Thursday 31 May 2012

Out with Octrees, in with Hash Tables!

So as I was reading up on Octrees and beginning to implement them and I realized that although they would be great for a world that is more or less square-ish in shape (or you could even use a number of them for longer worlds), for my purposes it's not ideal. The levels I will be building are by nature going to be more elongated, which doesn't seem to be well suited to be used with octrees. So I have decided an easier way to get things done; first of all, all the level segments are contained in a list, what I plan to do is store the indices of the tunnel segments in a hash table using their unique locations in some hashing function (haven't figured it out yet). That way, I could hash everything once before the game starts, and then using the player's location with the hashing function, find out which tunnel segment the player is nearest. From there I have the player's location relative to the list of tunnel segments and can easily check the immediate segment and the one before and after (to take care of the boundary case of collision detection).
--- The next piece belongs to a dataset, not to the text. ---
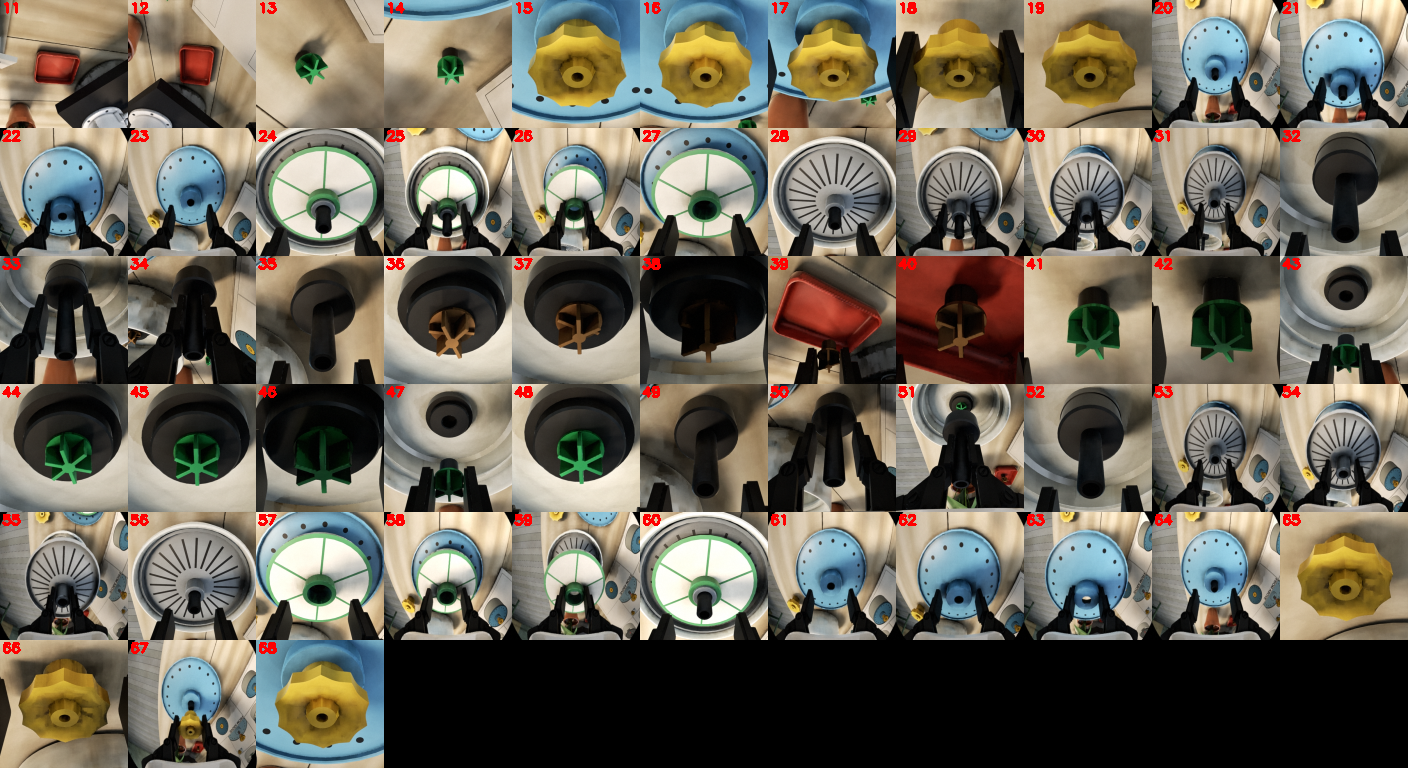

It may not be the most space efficient (to ensure I don't get too many clusters, I may need to increase the size of the hash table if I can't figure out a better hashing function) but that is why I limited the hash table to hold only the indices, therefore only integer values. I could even use a smaller data type since I won't have nearly as many segments as an integer could represent. All the computations for the tunnel segments are done offline and only any objects that are dynamic will recalculate their hashing values online.

Overall I'm feeling pretty good about this method, the implementation is very simple, it should work great, all I need to do is spend the time to figure out a quality hashing function.